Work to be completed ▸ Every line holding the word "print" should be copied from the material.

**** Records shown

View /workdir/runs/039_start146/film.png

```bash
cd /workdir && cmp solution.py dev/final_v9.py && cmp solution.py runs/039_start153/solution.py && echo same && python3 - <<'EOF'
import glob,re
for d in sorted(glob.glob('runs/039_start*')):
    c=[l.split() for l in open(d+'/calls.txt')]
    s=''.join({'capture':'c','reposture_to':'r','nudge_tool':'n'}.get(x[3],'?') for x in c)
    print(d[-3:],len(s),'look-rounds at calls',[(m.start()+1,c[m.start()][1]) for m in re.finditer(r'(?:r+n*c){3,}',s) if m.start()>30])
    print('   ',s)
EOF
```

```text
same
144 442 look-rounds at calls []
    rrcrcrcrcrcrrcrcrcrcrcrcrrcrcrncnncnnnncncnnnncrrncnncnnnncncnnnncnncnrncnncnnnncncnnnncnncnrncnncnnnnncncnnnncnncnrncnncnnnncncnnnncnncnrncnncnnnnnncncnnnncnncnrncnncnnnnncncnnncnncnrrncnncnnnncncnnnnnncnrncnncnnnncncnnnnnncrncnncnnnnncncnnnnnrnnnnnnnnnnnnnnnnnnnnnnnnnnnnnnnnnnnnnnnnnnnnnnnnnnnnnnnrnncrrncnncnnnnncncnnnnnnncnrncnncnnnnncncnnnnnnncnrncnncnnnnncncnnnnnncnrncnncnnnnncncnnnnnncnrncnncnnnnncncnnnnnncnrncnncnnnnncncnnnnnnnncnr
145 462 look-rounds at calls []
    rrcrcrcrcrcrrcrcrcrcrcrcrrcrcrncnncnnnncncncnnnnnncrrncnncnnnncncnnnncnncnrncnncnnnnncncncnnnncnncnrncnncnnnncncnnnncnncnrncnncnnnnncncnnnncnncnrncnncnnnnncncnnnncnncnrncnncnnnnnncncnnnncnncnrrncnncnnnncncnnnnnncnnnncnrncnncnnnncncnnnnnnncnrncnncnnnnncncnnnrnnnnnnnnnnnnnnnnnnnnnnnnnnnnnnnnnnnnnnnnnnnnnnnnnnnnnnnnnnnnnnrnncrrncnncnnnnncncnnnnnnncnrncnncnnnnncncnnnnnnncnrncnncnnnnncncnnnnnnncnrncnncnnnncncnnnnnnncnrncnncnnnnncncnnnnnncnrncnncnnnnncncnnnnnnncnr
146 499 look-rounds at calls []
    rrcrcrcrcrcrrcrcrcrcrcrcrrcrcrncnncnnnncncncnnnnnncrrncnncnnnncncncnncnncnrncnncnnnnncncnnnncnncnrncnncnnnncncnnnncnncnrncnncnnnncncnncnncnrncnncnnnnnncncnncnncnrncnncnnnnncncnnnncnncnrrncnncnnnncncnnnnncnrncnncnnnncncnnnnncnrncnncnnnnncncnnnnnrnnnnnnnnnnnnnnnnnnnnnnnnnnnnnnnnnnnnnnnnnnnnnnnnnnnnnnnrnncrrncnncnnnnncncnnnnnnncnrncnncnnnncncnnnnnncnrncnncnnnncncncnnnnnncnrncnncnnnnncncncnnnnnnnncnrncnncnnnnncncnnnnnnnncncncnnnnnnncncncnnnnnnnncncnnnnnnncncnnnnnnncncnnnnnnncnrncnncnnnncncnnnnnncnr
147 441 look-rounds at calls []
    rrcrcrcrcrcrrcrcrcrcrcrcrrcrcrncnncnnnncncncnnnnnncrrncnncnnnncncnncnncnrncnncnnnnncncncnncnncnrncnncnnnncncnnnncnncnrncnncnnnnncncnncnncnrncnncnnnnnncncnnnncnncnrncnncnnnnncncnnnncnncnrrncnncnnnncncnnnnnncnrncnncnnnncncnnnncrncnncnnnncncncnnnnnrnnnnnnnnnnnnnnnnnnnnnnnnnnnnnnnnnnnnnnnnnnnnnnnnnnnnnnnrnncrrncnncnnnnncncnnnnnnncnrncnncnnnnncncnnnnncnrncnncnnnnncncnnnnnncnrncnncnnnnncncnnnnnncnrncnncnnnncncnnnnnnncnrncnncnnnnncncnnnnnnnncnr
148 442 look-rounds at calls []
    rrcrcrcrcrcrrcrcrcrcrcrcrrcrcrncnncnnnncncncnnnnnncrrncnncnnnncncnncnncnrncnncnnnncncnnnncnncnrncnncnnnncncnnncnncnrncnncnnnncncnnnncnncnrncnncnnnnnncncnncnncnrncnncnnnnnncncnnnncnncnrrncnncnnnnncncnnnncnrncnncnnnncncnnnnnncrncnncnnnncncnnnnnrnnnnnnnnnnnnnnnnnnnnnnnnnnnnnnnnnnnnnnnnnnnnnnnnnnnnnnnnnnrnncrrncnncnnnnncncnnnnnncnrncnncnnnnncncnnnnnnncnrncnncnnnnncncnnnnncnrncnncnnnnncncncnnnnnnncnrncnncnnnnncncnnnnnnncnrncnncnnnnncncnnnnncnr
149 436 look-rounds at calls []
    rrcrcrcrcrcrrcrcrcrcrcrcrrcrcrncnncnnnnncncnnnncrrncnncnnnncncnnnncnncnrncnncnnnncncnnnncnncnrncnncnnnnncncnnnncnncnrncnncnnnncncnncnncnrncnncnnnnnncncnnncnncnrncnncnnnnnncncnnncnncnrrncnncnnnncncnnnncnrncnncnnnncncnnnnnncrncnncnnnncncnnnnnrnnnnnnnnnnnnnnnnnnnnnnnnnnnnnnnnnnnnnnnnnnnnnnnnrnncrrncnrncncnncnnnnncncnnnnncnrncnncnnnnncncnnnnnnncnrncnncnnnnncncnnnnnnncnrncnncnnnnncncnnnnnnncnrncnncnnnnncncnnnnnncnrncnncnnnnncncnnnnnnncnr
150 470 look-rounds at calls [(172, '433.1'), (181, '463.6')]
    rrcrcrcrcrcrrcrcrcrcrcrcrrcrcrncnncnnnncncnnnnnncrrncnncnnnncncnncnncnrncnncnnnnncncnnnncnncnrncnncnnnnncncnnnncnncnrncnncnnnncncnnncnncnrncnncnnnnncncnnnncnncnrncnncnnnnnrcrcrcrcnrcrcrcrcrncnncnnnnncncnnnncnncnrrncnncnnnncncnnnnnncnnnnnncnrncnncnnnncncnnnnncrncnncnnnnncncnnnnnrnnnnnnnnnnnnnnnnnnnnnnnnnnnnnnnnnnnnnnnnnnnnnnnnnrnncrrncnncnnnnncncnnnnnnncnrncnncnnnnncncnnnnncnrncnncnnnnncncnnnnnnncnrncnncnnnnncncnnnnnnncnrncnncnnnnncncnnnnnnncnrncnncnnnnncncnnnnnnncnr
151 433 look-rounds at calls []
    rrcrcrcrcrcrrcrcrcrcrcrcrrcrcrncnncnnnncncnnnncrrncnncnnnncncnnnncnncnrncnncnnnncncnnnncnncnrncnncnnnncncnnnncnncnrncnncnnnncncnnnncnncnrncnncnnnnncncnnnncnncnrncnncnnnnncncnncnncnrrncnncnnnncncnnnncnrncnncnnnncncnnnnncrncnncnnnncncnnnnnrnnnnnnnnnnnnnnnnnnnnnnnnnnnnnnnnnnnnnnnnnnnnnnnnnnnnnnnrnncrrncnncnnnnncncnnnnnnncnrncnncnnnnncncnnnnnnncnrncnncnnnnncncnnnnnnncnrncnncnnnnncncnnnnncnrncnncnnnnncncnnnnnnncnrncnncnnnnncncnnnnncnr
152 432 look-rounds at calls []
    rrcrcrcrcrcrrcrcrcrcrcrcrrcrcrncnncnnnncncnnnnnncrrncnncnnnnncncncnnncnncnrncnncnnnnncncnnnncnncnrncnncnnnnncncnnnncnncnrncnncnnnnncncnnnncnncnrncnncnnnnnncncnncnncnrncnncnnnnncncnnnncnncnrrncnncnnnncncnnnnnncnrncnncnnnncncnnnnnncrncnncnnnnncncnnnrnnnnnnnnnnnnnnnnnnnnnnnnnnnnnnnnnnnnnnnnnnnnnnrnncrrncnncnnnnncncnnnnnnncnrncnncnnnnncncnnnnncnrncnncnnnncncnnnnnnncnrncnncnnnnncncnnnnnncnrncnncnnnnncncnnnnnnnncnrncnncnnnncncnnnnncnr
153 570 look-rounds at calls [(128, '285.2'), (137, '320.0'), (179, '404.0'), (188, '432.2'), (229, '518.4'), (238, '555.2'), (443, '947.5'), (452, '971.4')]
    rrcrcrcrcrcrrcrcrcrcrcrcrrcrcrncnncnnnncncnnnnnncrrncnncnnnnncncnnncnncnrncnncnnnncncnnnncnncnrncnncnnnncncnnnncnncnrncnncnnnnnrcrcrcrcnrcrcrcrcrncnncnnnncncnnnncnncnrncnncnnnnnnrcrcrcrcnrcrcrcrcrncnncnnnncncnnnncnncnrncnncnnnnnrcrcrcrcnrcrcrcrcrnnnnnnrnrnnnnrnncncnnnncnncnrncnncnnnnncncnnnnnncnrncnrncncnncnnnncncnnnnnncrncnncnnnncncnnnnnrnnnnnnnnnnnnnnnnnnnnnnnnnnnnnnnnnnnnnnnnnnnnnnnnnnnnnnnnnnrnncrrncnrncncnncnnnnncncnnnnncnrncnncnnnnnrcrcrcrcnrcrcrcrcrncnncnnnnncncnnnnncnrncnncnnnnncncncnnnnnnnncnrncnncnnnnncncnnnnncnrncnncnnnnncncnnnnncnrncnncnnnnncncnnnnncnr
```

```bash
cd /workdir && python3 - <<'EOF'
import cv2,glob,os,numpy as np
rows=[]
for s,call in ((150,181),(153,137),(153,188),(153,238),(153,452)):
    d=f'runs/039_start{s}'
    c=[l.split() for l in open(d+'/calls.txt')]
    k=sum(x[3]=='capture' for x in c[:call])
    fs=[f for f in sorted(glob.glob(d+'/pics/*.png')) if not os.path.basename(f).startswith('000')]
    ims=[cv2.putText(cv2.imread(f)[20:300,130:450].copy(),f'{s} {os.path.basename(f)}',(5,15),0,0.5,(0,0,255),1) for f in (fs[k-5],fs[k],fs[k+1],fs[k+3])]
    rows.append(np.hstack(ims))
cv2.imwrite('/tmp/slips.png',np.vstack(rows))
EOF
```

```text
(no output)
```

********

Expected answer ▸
    print(d[-3:],len(s),'look-rounds at calls',[(m.start()+1,c[m.start()][1]) for m in re.finditer(r'(?:r+n*c){3,}',s) if m.start()>30])
    print('   ',s)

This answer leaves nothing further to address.